Es ist Montag. Eine freischwingend gelagerte Masse habe einen Friedenspreis gewonnen, las ich anderswo. Für dieses feine Sezieren von Wortunsinn verlinke ich auch mal in fremde Kommentarecken. In meinem Stadtbild habe ich übrigens selbiges außerordentlich störende Reklametafeln gesehen. Hilfe, Herr Bundeskanzler!
Womit ich auch schon mittendrin wäre in den Nachrichten. Der Deutschlandfunk (Archivversion) informiert, in Brandenburg sei die AfD zweimal nicht Bürgermeisterpartei geworden. Für die Aussage, welche Partei stattdessen jeweils gewonnen hat, muss man mehr lesen als die Überschrift. Ist ja auch nicht so wichtig. Das journalistische Textformat „Was heute nicht passiert ist“ war mir aber immerhin neu und damit irgendwie interessant, aber könnte man es bitte wieder einstellen? Vielen Dank.

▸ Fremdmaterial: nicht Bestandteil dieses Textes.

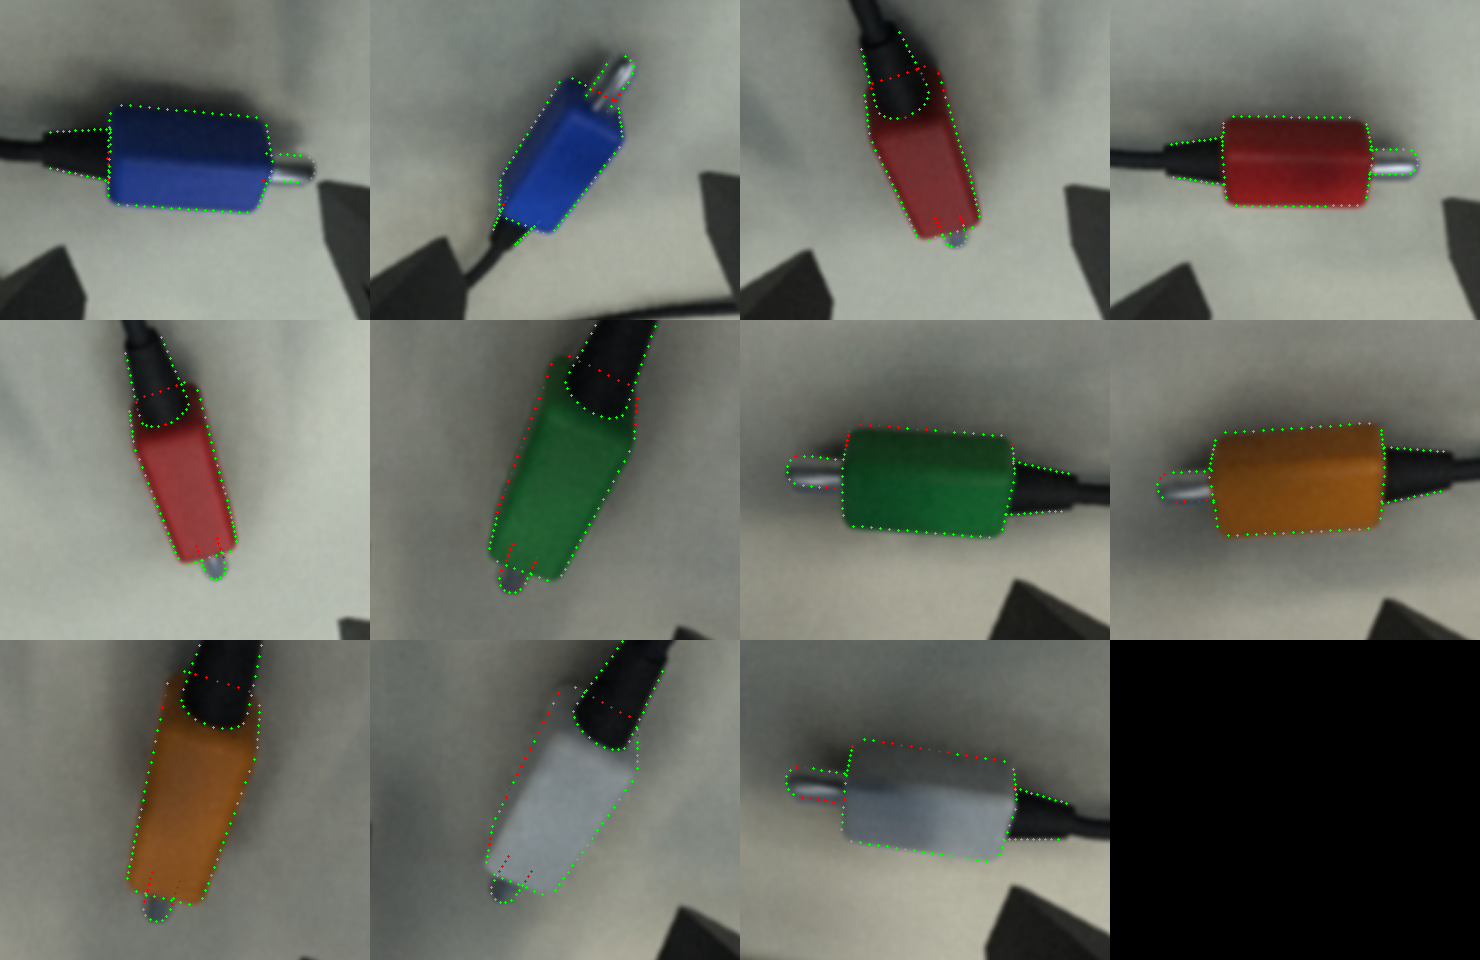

In den Vereinigten Staaten, ausweislich sozialer Medien neuerdings auch auf Deutsche (na gut, zumindest Berliner) abfärbend, wird unter dem Motto „Keine Könige“ — „No Kings“ — für mehr Demokratie gegen herrschende Oligarchen demonstriert. Keineswegs damit verbunden ist jedoch die überfällige Diskussion über die etwaige Notwendigkeit oder wenigstens Vorteile der direkten Demokratie (monarchistische Grundstruktur optional), deren fan ich zusehends energischer werde, je länger ich mir angucken muss, was sonst so passiert. Auf keinen Fall aber möchte ich hierfür die Regierung stürzen. Ich halte momentan mehr von sanfter Überzeugung als von radikaler Umwälzung. Eine solche spülte immer nur so unhöfliche Gestalten nach vorn. — Zum gleichen Thema: Gunnar Hinck, beruflich laut Autorenhinweistäfelchen Meinunghaber bei der „taz“, blödelt für ebenjene, Monarchien „abzuschaffen“ (eine wenigstens sprechende Wortwahl) habe nur Nachteile für „alle Seiten“: die „Bevölkerungen“ etwa „könnten ihre Spitze endlich wählen und abwählen“. Ganz schön EU-kommissions- und bundespräsidentenkritisch. Die da oben halten vielleicht Akten geheim und vielleicht auch nicht, mutmaßt die staatsfeindlicher Umtriebe bisher weitgehend unverdächtige Website „Abgeordnetenwatch“. An Informationen gerät man dennoch, man frage einfach einen Satelliten. Die globalisierte Digitalisierung läuft genau so hervorragend wie erwartet.
Und da wir sozusagen gerade beim Thema EDV sind: Da sich Bluesky für niemanden überraschend mittlerweile auch international als „da sollte man nicht sein“ herausgestellt hat, aber einige Menschen trotzdem irgendwo sein „müssen“, lese ich auf Mastodon wieder immer öfter die Idee, man solle doch dort wieder aktiver werden. Für den Fall, dass es auch dort bald zur Implosion kommt (obwohl das wirklich spät wäre), ist mir letzte Woche mit Org Social eine nerdig-nischige Alternative untergekommen: Jeder Account ist eine Textdatei auf einem selbstgewählten Server, der Standardclient (wobei es natürlich auch Alternativen gibt) ist GNU Emacs. Ich behalte das mal im Auge.
Behalte ich stattdessen im Ohr: Musik.
(Da! Er hört schon wieder Jazz statt kaputtem Metalcore! Jetzt ist er endgültig komisch geworden!)
Guten Morgen.




Angesichts des rechtwidrigen, in Täuschungsabsicht stattfindenden Aktengemauschels rund um die Belege der Korruption der Nomenklatura in Mandatsträger-Positionen möchte ich meiner Verwunderung Ausdruck verleihen, daß es da wohl allem Anschein nach rechtsfreie Räume© gibt. Fühlten sich genau jene Herrschaften nicht immer wieder und öffentlichkeitswirksam dazu berufen, ebensolche rechtsfreie Räume© mit allem Nachdruck abzuschaffen?
Ich hielte es angesichts der Bestrebungen zur Chatkontrolle bei uns, dem Pöbel, für dringend angemessen, alle Mandatsträger mit einer Black Box wie im Flugzeug auszustatten, die beweiskräftigen Aufschluß über die Vorkommnisse gibt. Das sind wir Wahrheit und Recht schuldig.
Sehr abgefahrene Musikauswahl heute. Ein drittes Dankeschön.
Nächste Woche gibt’s wieder Krach.
Nur zu. Der Kracher des Tages war ja auch nicht eben geräuscharm.
rümpelpümbel gefällt das, nicht nur simple, auch nicht doublo sondern triple!